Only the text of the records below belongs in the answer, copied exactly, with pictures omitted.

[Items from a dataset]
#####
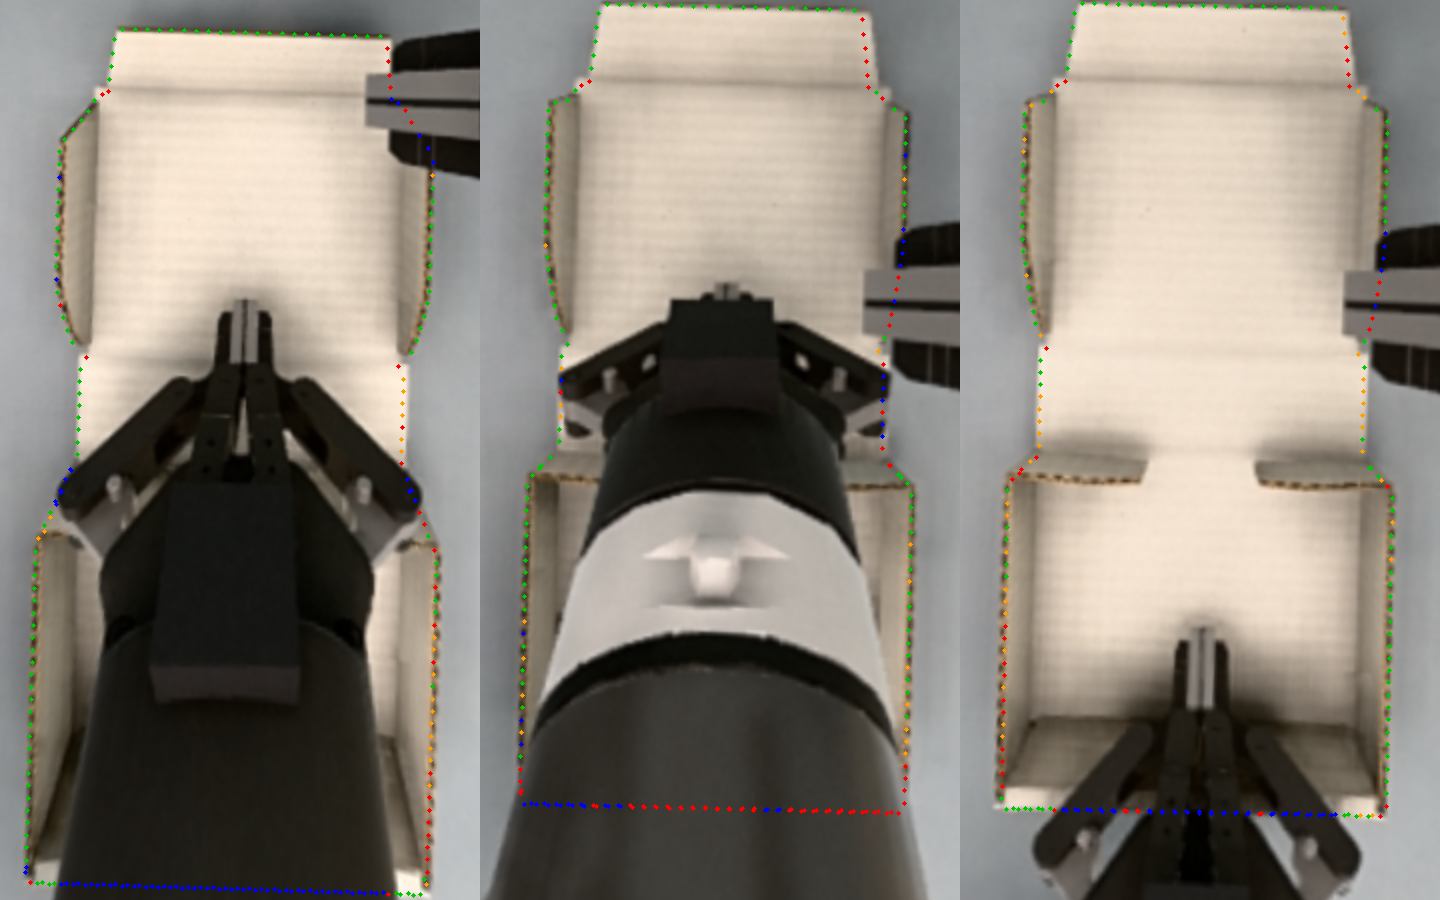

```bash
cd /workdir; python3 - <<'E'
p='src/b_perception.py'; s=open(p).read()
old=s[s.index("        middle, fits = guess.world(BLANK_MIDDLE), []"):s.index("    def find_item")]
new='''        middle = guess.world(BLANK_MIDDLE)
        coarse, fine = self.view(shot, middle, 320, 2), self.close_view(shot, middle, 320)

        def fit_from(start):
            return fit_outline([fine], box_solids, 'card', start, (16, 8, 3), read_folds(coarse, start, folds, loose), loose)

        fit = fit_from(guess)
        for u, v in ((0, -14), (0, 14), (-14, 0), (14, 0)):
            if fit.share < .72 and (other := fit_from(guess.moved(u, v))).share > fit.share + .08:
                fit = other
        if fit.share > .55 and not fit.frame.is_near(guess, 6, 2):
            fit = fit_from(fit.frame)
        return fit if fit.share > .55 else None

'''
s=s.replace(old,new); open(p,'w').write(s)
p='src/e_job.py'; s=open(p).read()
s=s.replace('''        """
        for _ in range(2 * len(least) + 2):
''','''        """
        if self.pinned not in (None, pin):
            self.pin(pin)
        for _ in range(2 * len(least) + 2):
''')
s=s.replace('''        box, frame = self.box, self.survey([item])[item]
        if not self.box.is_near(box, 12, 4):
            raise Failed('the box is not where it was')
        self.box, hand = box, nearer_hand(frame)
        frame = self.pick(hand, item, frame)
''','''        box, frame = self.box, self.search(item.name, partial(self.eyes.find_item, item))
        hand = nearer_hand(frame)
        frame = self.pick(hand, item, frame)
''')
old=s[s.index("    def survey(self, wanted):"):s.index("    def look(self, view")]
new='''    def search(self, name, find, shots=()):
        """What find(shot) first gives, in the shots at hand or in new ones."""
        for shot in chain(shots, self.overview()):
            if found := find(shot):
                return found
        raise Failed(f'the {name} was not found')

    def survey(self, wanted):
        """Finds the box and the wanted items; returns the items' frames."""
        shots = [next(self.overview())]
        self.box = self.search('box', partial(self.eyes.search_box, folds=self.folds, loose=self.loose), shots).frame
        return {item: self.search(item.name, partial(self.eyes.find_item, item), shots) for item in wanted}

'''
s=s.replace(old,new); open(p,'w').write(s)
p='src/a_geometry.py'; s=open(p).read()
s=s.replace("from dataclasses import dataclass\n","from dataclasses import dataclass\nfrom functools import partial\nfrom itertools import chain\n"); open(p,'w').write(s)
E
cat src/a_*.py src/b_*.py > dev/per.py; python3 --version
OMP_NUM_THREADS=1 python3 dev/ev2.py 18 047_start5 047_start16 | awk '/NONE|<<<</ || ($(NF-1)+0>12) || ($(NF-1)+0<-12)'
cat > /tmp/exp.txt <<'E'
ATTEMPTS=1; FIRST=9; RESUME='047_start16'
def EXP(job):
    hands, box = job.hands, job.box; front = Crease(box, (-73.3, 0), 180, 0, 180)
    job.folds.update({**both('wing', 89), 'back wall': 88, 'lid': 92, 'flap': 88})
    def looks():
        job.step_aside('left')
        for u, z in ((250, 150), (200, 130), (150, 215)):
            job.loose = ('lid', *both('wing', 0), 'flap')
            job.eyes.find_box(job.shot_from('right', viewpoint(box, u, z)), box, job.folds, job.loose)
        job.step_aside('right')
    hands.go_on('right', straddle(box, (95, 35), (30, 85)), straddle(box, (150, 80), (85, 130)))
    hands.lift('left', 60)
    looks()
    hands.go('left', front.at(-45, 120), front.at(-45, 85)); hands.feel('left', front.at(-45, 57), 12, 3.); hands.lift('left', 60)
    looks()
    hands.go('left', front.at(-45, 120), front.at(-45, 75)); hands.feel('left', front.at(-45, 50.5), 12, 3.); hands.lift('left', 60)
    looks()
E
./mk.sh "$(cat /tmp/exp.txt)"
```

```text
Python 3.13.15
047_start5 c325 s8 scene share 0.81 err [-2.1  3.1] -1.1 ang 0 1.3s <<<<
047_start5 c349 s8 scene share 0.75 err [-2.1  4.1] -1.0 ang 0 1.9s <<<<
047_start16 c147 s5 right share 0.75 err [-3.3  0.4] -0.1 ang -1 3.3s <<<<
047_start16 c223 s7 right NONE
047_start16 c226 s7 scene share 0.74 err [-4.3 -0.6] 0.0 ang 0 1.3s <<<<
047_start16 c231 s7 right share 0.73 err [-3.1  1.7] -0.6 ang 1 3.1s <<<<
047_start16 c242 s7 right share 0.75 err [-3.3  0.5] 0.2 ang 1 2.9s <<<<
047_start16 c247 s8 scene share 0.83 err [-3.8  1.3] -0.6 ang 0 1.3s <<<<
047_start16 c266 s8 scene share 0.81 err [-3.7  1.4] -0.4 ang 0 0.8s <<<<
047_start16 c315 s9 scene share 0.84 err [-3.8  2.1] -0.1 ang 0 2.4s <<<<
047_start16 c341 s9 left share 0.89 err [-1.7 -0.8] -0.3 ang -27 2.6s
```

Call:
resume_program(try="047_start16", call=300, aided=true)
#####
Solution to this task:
```bash
cd /workdir; python3 - <<'E'
p='src/b_perception.py'; s=open(p).read()
old=s[s.index("        middle, fits = guess.world(BLANK_MIDDLE), []"):s.index("    def find_item")]
new='''        middle = guess.world(BLANK_MIDDLE)
        coarse, fine = self.view(shot, middle, 320, 2), self.close_view(shot, middle, 320)

        def fit_from(start):
            return fit_outline([fine], box_solids, 'card', start, (16, 8, 3), read_folds(coarse, start, folds, loose), loose)

        fit = fit_from(guess)
        for u, v in ((0, -14), (0, 14), (-14, 0), (14, 0)):
            if fit.share < .72 and (other := fit_from(guess.moved(u, v))).share > fit.share + .08:
                fit = other
        if fit.share > .55 and not fit.frame.is_near(guess, 6, 2):
            fit = fit_from(fit.frame)
        return fit if fit.share > .55 else None

'''
s=s.replace(old,new); open(p,'w').write(s)
p='src/e_job.py'; s=open(p).read()
s=s.replace('''        """
        for _ in range(2 * len(least) + 2):
''','''        """
        if self.pinned not in (None, pin):
            self.pin(pin)
        for _ in range(2 * len(least) + 2):
''')
s=s.replace('''        box, frame = self.box, self.survey([item])[item]
        if not self.box.is_near(box, 12, 4):
            raise Failed('the box is not where it was')
        self.box, hand = box, nearer_hand(frame)
        frame = self.pick(hand, item, frame)
''','''        box, frame = self.box, self.search(item.name, partial(self.eyes.find_item, item))
        hand = nearer_hand(frame)
        frame = self.pick(hand, item, frame)
''')
old=s[s.index("    def survey(self, wanted):"):s.index("    def look(self, view")]
new='''    def search(self, name, find, shots=()):
        """What find(shot) first gives, in the shots at hand or in new ones."""
        for shot in chain(shots, self.overview()):
            if found := find(shot):
                return found
        raise Failed(f'the {name} was not found')

    def survey(self, wanted):
        """Finds the box and the wanted items; returns the items' frames."""
        shots = [next(self.overview())]
        self.box = self.search('box', partial(self.eyes.search_box, folds=self.folds, loose=self.loose), shots).frame
        return {item: self.search(item.name, partial(self.eyes.find_item, item), shots) for item in wanted}

'''
s=s.replace(old,new); open(p,'w').write(s)
p='src/a_geometry.py'; s=open(p).read()
s=s.replace("from dataclasses import dataclass\n","from dataclasses import dataclass\nfrom functools import partial\nfrom itertools import chain\n"); open(p,'w').write(s)
E
cat src/a_*.py src/b_*.py > dev/per.py; python3 --version
OMP_NUM_THREADS=1 python3 dev/ev2.py 18 047_start5 047_start16 | awk '/NONE|<<<</ || ($(NF-1)+0>12) || ($(NF-1)+0<-12)'
cat > /tmp/exp.txt <<'E'
ATTEMPTS=1; FIRST=9; RESUME='047_start16'
def EXP(job):
    hands, box = job.hands, job.box; front = Crease(box, (-73.3, 0), 180, 0, 180)
    job.folds.update({**both('wing', 89), 'back wall': 88, 'lid': 92, 'flap': 88})
    def looks():
        job.step_aside('left')
        for u, z in ((250, 150), (200, 130), (150, 215)):
            job.loose = ('lid', *both('wing', 0), 'flap')
            job.eyes.find_box(job.shot_from('right', viewpoint(box, u, z)), box, job.folds, job.loose)
        job.step_aside('right')
    hands.go_on('right', straddle(box, (95, 35), (30, 85)), straddle(box, (150, 80), (85, 130)))
    hands.lift('left', 60)
    looks()
    hands.go('left', front.at(-45, 120), front.at(-45, 85)); hands.feel('left', front.at(-45, 57), 12, 3.); hands.lift('left', 60)
    looks()
    hands.go('left', front.at(-45, 120), front.at(-45, 75)); hands.feel('left', front.at(-45, 50.5), 12, 3.); hands.lift('left', 60)
    looks()
E
./mk.sh "$(cat /tmp/exp.txt)"
```

```text
Python 3.13.15
047_start5 c325 s8 scene share 0.81 err [-2.1  3.1] -1.1 ang 0 1.3s <<<<
047_start5 c349 s8 scene share 0.75 err [-2.1  4.1] -1.0 ang 0 1.9s <<<<
047_start16 c147 s5 right share 0.75 err [-3.3  0.4] -0.1 ang -1 3.3s <<<<
047_start16 c223 s7 right NONE
047_start16 c226 s7 scene share 0.74 err [-4.3 -0.6] 0.0 ang 0 1.3s <<<<
047_start16 c231 s7 right share 0.73 err [-3.1  1.7] -0.6 ang 1 3.1s <<<<
047_start16 c242 s7 right share 0.75 err [-3.3  0.5] 0.2 ang 1 2.9s <<<<
047_start16 c247 s8 scene share 0.83 err [-3.8  1.3] -0.6 ang 0 1.3s <<<<
047_start16 c266 s8 scene share 0.81 err [-3.7  1.4] -0.4 ang 0 0.8s <<<<
047_start16 c315 s9 scene share 0.84 err [-3.8  2.1] -0.1 ang 0 2.4s <<<<
047_start16 c341 s9 left share 0.89 err [-1.7 -0.8] -0.3 ang -27 2.6s
```

Call:
resume_program(try="047_start16", call=300, aided=true)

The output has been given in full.